Я притворился, что нахожу такой оборот речи очень натуральным.
— Как же! Славный мальчик. Сколько ему?
— Десять месяцев. — Она немножко оживилась. — Он очень тих, все кулаками играется… Боюсь, как бы не умер…
— А что же Катя? Где она?
Надя побледнела как полотно, зашаталась, уронила солонку, которую держала в руке и, казалось, готова была лишиться чувств. Я поддержал ее.
— Катя? Ах, не спрашивай!
— Катя? Говори, где Катя! — забылся я и крикнул. Во мне зародилось скверное предчувствие.
Нет, не могу передать в точности безобразной драмы этого дня.
Катя была, представьте себе… у офицера!.. То есть она прежде была у офицера, а потом узнала, что я приеду, и пропала…
Что было дальше, представляется мне теперь как во сне. Я выбежал, помню, без шапки, и направился прямо к квартире «офицера».
Небольшая комната, табачный дым, несколько мужчин без сюртуков — за карточным столом. Я дрожал, задыхался; я не мог произнести ясно ни одного слова… Недоумевающие взгляды, потом громкий смех и — «Пошел вон!» Я вышел на улицу и наткнулся на Злючку. В первый раз, после лет детства, я ему обрадовался; в первый раз он встретил меня без насмешки. Он был бледен и страшен.
— Отдай мне эту девушку! Я ее любил!.. — Он схватил меня за плечи, но сейчас же опомнился. — Ты его убил?

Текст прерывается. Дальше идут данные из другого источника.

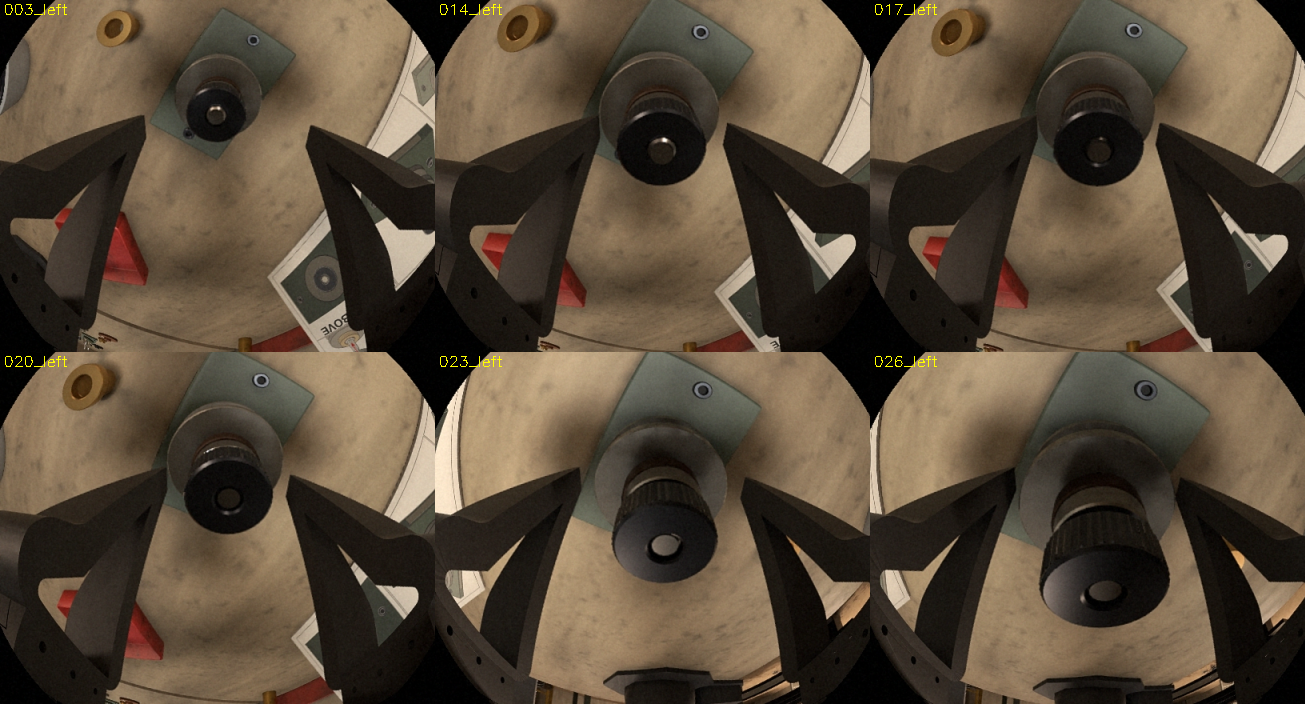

Он не получил ответа, взял меня, как ребенка, за руку, и мы вошли в его комнату.
Не помню, решительно не помню… Это был какой-то тяжелый кошмар.
Крик и гам — всё покрывал голос Злючки. Он разломал стул и махал им во все стороны. Что-то потом блеснуло… Кто-то крикнул: «Кровь!.. доктора!..»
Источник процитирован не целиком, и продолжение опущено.